MSF to make up for poor undergraduate grades?

Hi all,

I graduated with a B.S. in December of 2011 with a painfully sub-par 2.6 GPA. I want to utilize my firm's tuition reimbursement program in order to get a graduate degree, but I fear that I won't be able to get into any respectable programs with such poor UG grades.

Would it be worth it to go for a MS in Finance to attain a better GPA to use when applying to more advanced graduate programs? If I went and got a MSF from someplace like Hofstra or Pace would it help when it comes to ultimately applying for an MBA or JD? If I nail a 3.5+ in an MSF and get a solid GMAT or LSAT score, would T20 law schools or 1st tier b-schools be attainable even with shitty UG grades?

And before somebody mentions the fact that law school and b-school are very different animals: I'm in Compliance, so I feel like I would be able to professionally utilize either degree.

Thanks for whatever advice you have!

12 Comments
 

Forget about law school. Your GPA is far below what is necessary. Shoot for MBA. What do you do for a living? If you have good work experience (not sure of this considering your GPA), amazing GMAT (assuming you can attain it), great extracurriculurs, etc., you can still make it into a good MBA program.

Without top tier work experience and bad ugrad gpa, MSF will help for sure. I would really focus on getting good work experience though.

 
valuationGURUForget about law school. Your GPA is far below what is necessary. Shoot for MBA. What do you do for a living? If you have good work experience (not sure of this considering your GPA), amazing GMAT (assuming you can attain it), great extracurriculurs, etc., you can still make it into a good MBA program.

Without top tier work experience and bad ugrad gpa, MSF will help for sure. I would really focus on getting good work experience though.

I'd say my work experience is okay. I have 3 years of non-related FT experience doing software engineering at a broadcast origination company, a 9 month internship with the SEC, and almost 7 months so far as a Compliance Analyst at a $6b mutual fund. Not grade-A work experience, but I've managed to secure interviews at places like GS and PIMCO. Even with my crappy ass ugpa.

 
valuationGURUForget about law school. Your GPA is far below what is necessary. Shoot for MBA. What do you do for a living? If you have good work experience (not sure of this considering your GPA), amazing GMAT (assuming you can attain it), great extracurriculurs, etc., you can still make it into a good MBA program.

Without top tier work experience and bad ugrad gpa, MSF will help for sure. I would really focus on getting good work experience though.

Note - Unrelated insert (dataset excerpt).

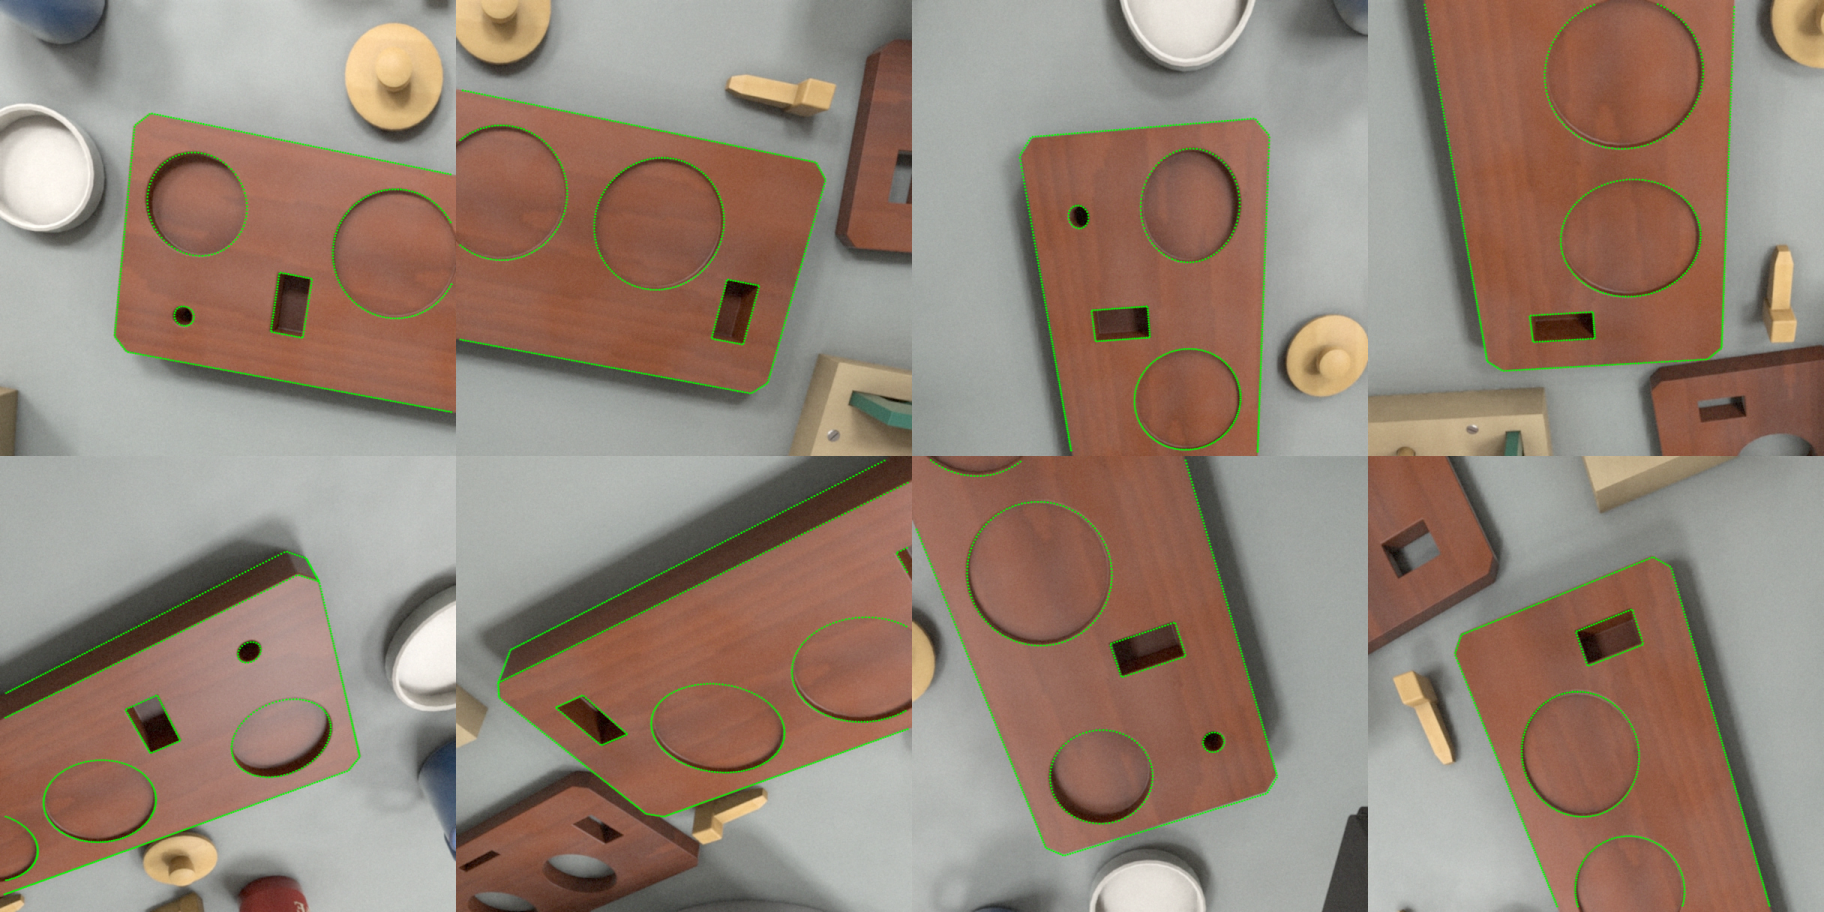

I'd say my work experience is okay. I have 3 years of non-related FT experience doing software engineering at a broadcast origination company, a 9 month internship with the SEC, and almost 7 months so far as a Compliance Analyst at a $6b mutual fund. Not grade-A work experience, but I've managed to secure interviews at places like GS and PIMCO. Even with my crappy ass ugpa.

 
Best Response

As GURU noted above. Work experience is great, however when applying to top MBA programs, you need to fit the profile they're looking for. If you get a MSF from a sub-par school, it's as useless as not getting one at all.

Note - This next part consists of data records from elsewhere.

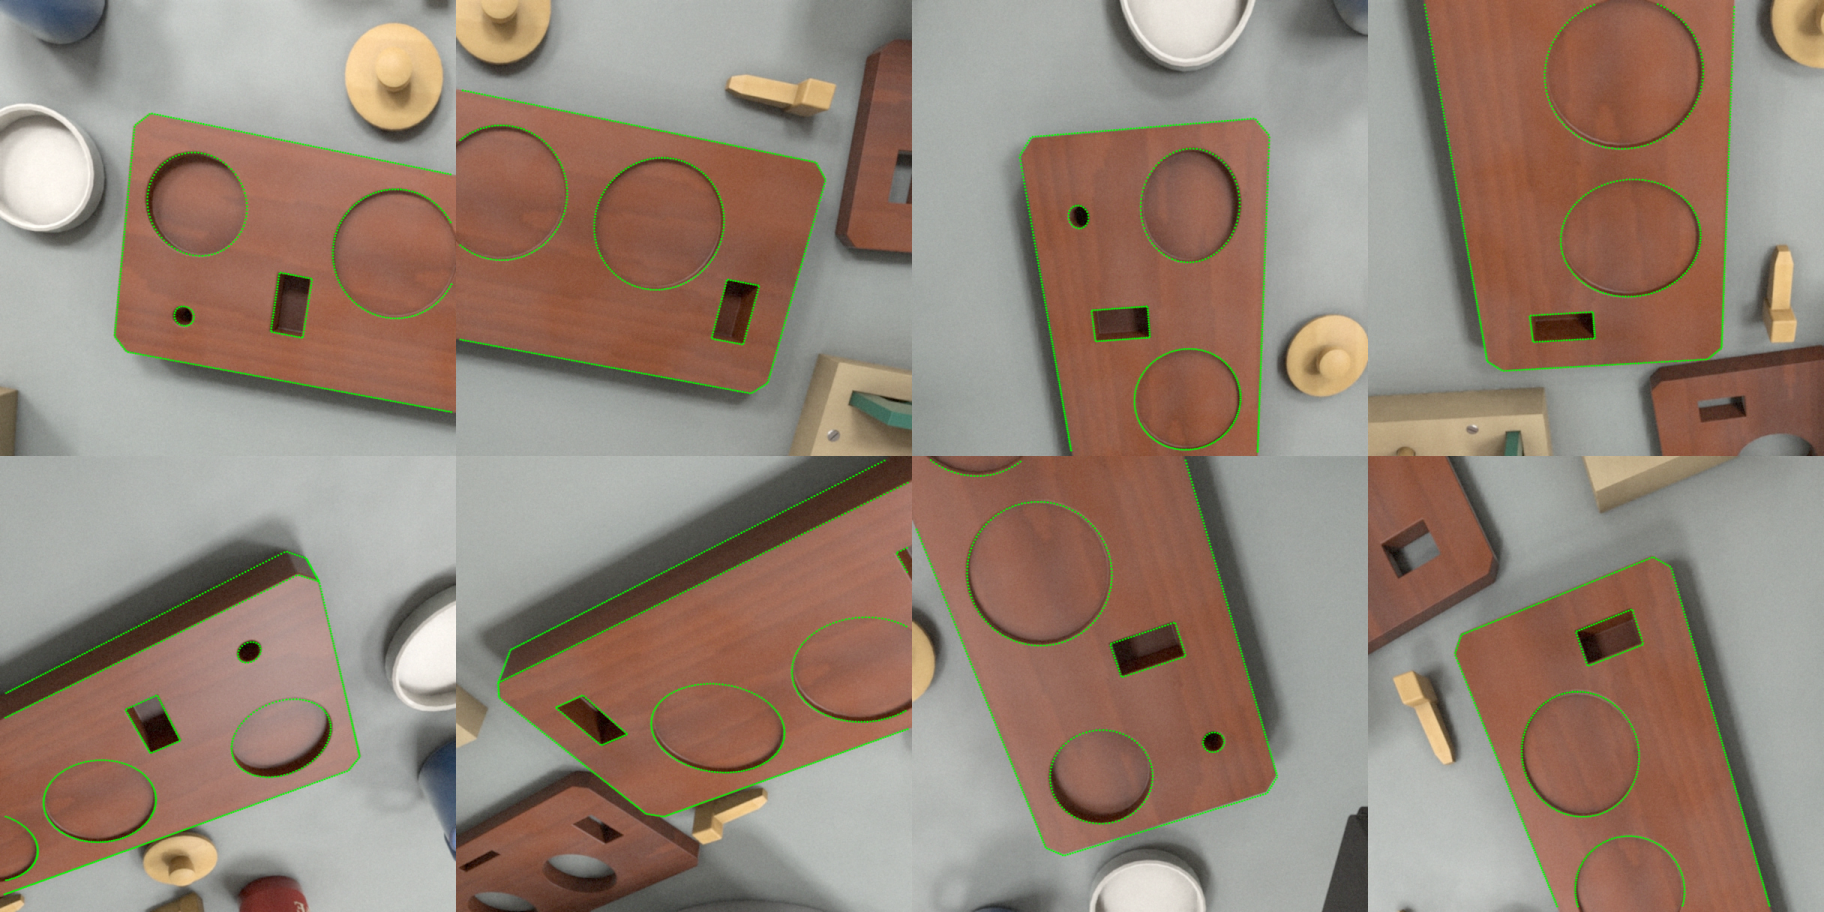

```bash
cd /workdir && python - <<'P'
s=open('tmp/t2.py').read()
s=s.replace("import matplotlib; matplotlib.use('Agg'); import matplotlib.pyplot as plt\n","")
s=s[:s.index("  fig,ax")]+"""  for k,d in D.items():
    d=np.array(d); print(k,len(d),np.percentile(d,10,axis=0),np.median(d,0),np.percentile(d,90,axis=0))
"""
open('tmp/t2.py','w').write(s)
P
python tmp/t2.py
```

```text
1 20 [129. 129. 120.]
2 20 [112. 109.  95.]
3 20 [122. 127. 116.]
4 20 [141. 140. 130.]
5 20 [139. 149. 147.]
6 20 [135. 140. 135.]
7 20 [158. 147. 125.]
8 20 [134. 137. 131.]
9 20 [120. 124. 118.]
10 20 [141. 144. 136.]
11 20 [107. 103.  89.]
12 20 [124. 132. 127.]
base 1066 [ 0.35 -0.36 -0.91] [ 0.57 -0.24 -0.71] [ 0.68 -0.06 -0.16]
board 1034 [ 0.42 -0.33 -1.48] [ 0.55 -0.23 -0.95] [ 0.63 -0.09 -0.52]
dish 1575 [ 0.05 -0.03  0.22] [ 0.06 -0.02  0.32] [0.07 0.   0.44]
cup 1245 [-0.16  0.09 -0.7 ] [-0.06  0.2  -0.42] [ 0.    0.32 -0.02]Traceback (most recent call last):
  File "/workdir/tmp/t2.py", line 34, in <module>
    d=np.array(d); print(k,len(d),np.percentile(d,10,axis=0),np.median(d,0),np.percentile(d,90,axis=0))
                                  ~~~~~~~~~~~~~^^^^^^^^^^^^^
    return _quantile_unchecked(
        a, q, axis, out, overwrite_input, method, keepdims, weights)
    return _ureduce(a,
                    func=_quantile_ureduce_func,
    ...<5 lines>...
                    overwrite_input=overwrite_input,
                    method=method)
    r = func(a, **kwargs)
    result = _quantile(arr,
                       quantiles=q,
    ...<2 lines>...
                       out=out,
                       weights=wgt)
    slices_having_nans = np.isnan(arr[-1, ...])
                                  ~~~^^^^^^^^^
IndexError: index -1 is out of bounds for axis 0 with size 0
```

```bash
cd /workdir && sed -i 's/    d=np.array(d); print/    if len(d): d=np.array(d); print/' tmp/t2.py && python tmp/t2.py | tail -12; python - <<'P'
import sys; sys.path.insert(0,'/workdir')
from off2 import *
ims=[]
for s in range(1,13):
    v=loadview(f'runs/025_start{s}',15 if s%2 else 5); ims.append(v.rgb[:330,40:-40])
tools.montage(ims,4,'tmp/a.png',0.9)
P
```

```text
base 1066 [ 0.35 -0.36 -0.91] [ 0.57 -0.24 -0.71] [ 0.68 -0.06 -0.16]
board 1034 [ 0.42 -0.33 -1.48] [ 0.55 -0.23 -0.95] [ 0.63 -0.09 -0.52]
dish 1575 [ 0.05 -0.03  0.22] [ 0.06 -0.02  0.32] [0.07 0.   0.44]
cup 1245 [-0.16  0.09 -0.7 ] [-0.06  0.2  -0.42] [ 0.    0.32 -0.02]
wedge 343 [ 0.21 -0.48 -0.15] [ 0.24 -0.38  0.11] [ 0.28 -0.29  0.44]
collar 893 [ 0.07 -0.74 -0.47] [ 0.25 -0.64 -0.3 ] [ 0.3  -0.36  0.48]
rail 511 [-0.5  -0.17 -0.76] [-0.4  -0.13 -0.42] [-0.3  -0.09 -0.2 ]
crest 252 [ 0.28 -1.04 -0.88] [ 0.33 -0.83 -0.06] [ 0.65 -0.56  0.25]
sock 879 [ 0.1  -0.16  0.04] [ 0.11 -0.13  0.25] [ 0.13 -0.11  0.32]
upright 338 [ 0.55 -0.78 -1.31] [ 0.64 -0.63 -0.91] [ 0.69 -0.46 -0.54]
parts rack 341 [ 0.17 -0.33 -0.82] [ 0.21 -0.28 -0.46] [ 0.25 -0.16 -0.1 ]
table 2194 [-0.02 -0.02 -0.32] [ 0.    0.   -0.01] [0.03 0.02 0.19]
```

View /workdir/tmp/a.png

I think you should gauge how far you are from applying for your MBA. If it isn't far off, you should consider focusing on building an alternate transcript by taking grad courses as a visiting student at a well-ranked school (it sounds like you're in NYC, so NYU is a good bet). As a visiting student, you may not be subject to all the hoops that degree students have to jump through for admission.

Keep in mind that this strategy works for both MSF and MBA admissions, however since you're already working, I think it would be far more productive for you to focus on a MBA admit.

Search through the interview threads on WSO; one user had a 2.7 and made it into a top-10 program. I forget who it was, but it's one of the more prominent users here, and if anyone remembers this thread, please point it out.

And check out the ass-kicking valuationGURU and other WSO users handed me on the topic of MSF programs here:

http://www.wallstreetoasis.com/forums/all-or-nothing-ibd

in it 2 win it
 

Would having a CFA, or at least candidacy for L3 have any beneficial impact? Just out of curiosity if anyone knows.

I was taught that the human brain was the crowning glory of evolution so far, but I think it's a very poor scheme for survival.